A roll of thunder growled above me and the first spattering of fat, cold drops fell. It made me take notice. I scanned the path I was on. Trees and trees and more trees. Dark skies. A building wind. A second ago, the sunlight dappled. A minute ago, the air caressed and sighed amongst all the sounds of nature and the scent of dotting wild flowers. I was out here in the wild world alone. And the world didn't care. It was big enough to change and stay the same with or without me. I decided that was a good thing.
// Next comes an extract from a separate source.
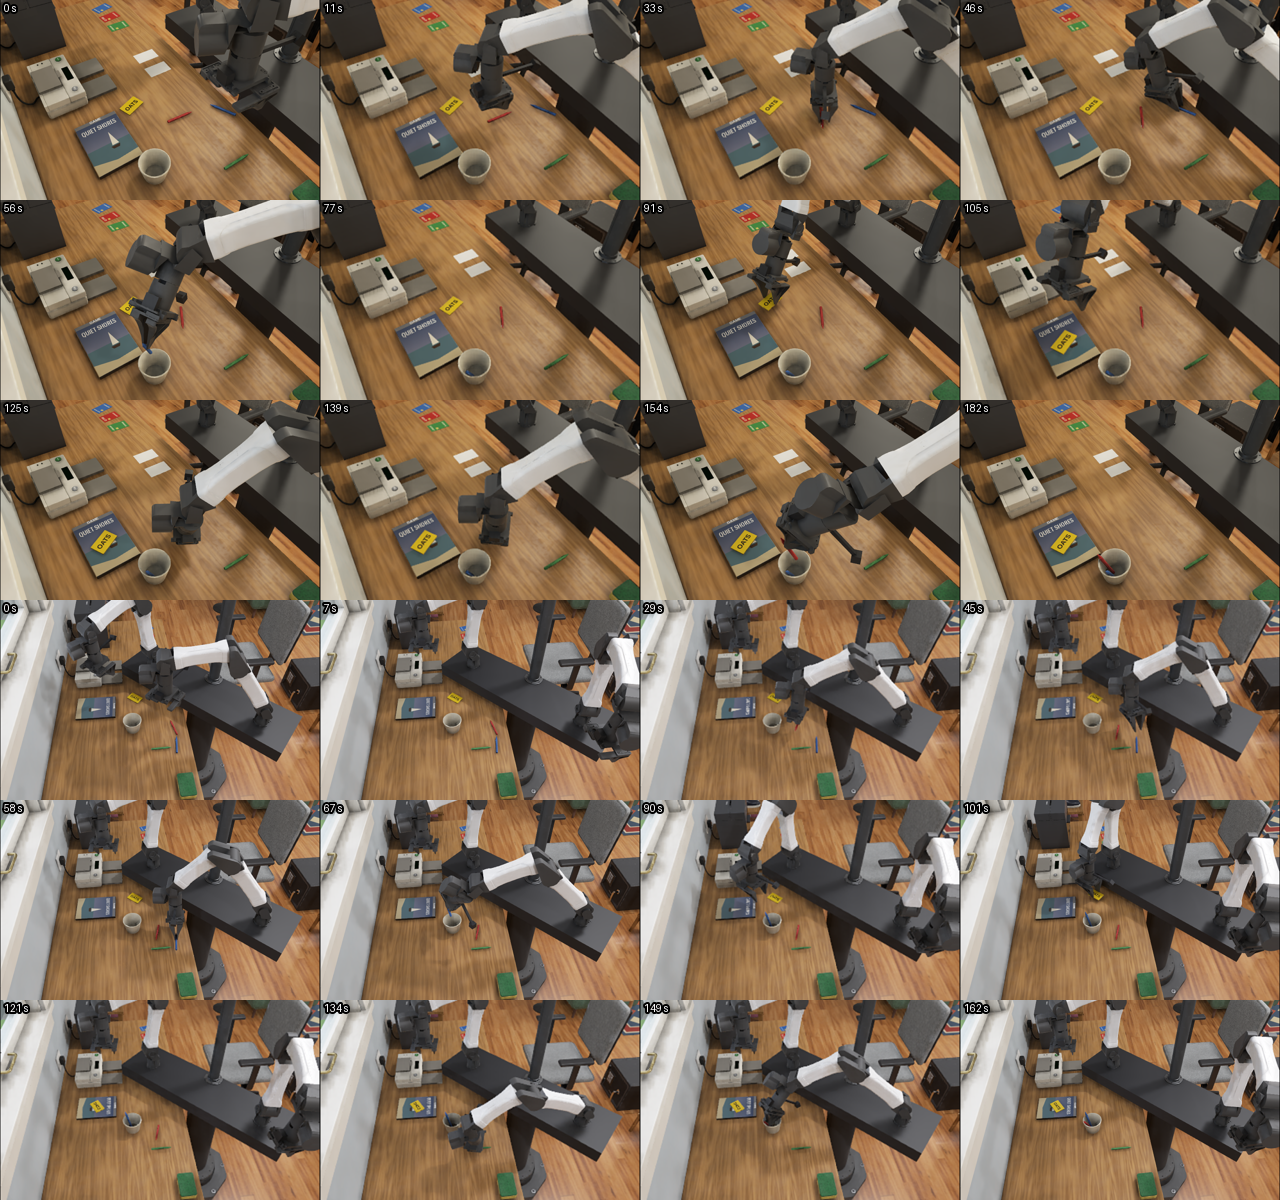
I ran back to the house, burst through the door, grabbed the journal from Paul. I must have looked a sight. His startled face gave me joy.
"That was then." I said, deliberately tearing out the first page and ripping it up. "This is now. Shouldn't we make now better?" I tore another page. "Why should then mean more than now? There's nothing in here for you or me. There's no clues. No patterns. No reason why." Page after page eradicated until he took hold of my wrists.
But it was his eyes that stopped me. I was mistaken before, Paul's eyes looked nothing like Matt's. Paul's eyes were like a forest. A brown both warm and strong, a place to rest yourself after being out in the sun too long. He'd be fine with or without me. And that was a good thing.
"Hey." He said. "It's all right." And he helped me destroy the rest of the book.
There is no reason
why—No Reason is Why—why
can't change what happened.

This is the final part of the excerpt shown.